G. Loric : Il faut rassembler trois conditions pour que l’entreprise libérée ou opale fonctionne. Primo, des process agiles et efficaces pour garantir la transparence et la disponibilité de l’information, donner la capacité de prendre des décisions rapides et impliquer toutes les parties prenantes. Deuxio, l’engagement et la détermination de l’actionnariat et de la direction générale pour mettre en œuvre le modèle. Tertio, la formation continue des équipes sur les soft skills pour assurer une communication saine et fluide et permettre une autonomie réelle.
EA : Concrètement, comment mettez-vous en pratique ces principes ?

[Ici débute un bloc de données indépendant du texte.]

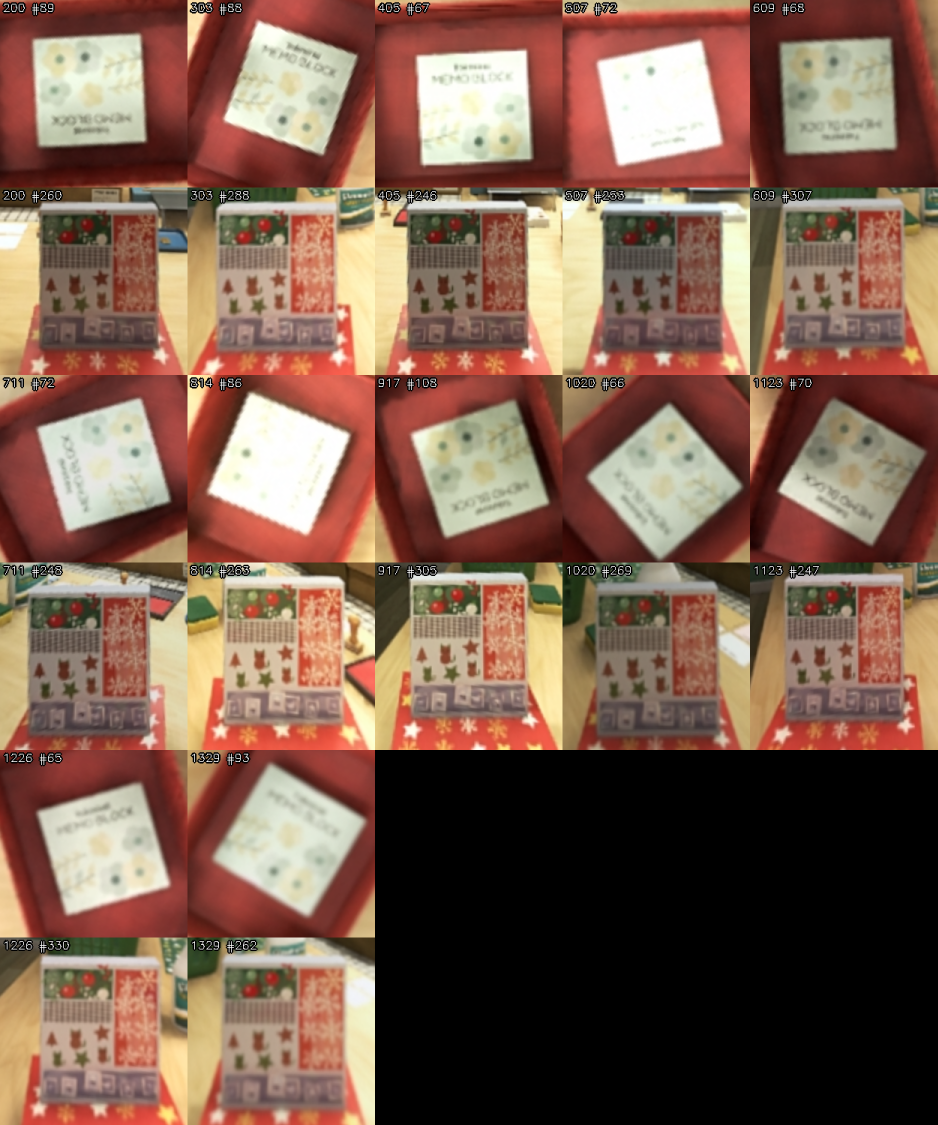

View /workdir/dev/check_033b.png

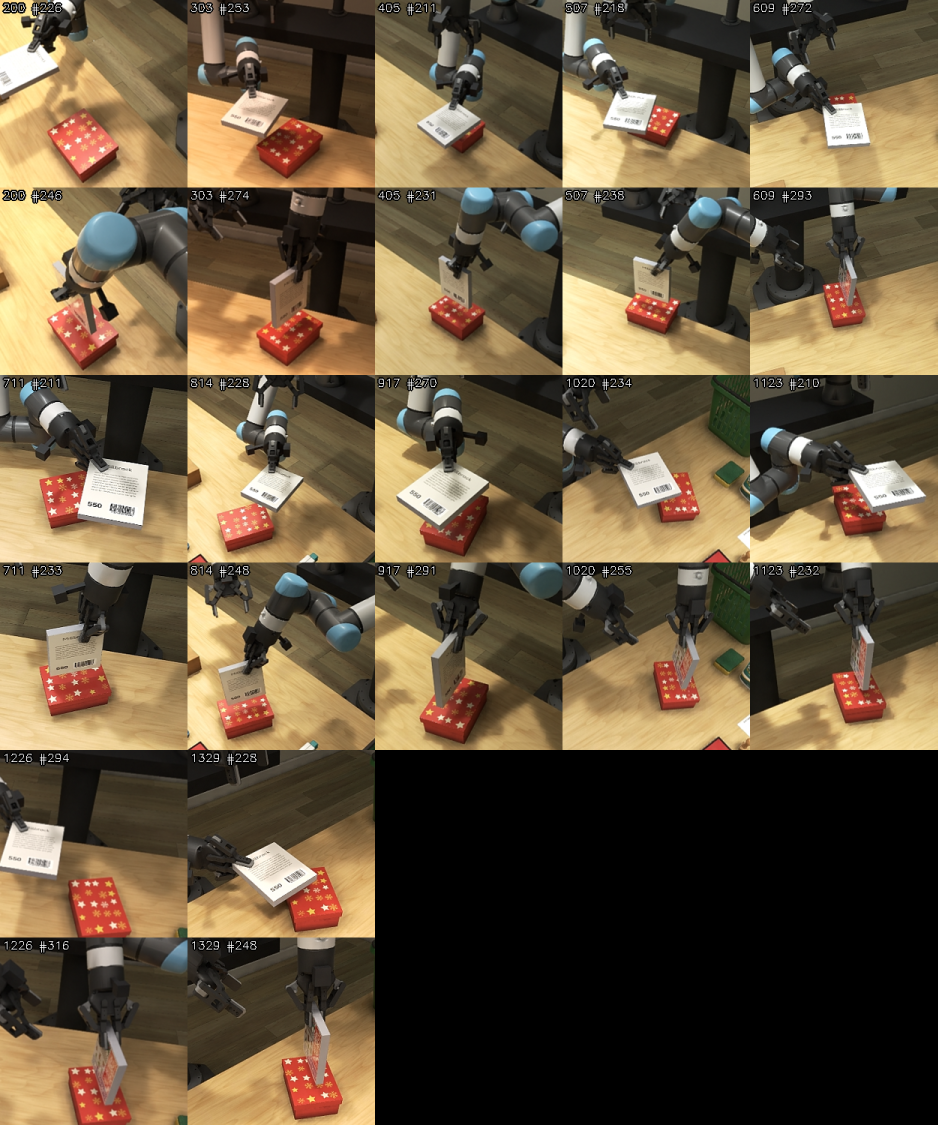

G. Loric : Prenons quelques exemples parmi beaucoup. Chez Socratiz, tout le monde (après la phase d’onboarding) a accès au P&L, à la marge, aux postes de coûts et même aux salaires. Tout consultant peut engager un projet et un budget. Toute prise de décision intègre l’ensemble des collaborateurs impactés ou experts du sujet. Toute tension est traitée dès qu’elle est perçue en encourageant une posture d’adulte à adulte plutôt de manager à managé. Nous avons en outre mis en place un comité de rémunération représentatif des consultants comme des dirigeants, où chacun soumet à discussion et validation son niveau de rémunération. Enfin, nous organisons le moins de réunions possibles : nous les remplaçons au maximum par des échanges sur Slack et, quand nous les maintenons, nous les menons différemment – animation tournante, ordre du jour dynamique…
EA : À l’épreuve de la pratique, quels avantages trouvez-vous au statut de l’entreprise libérée ?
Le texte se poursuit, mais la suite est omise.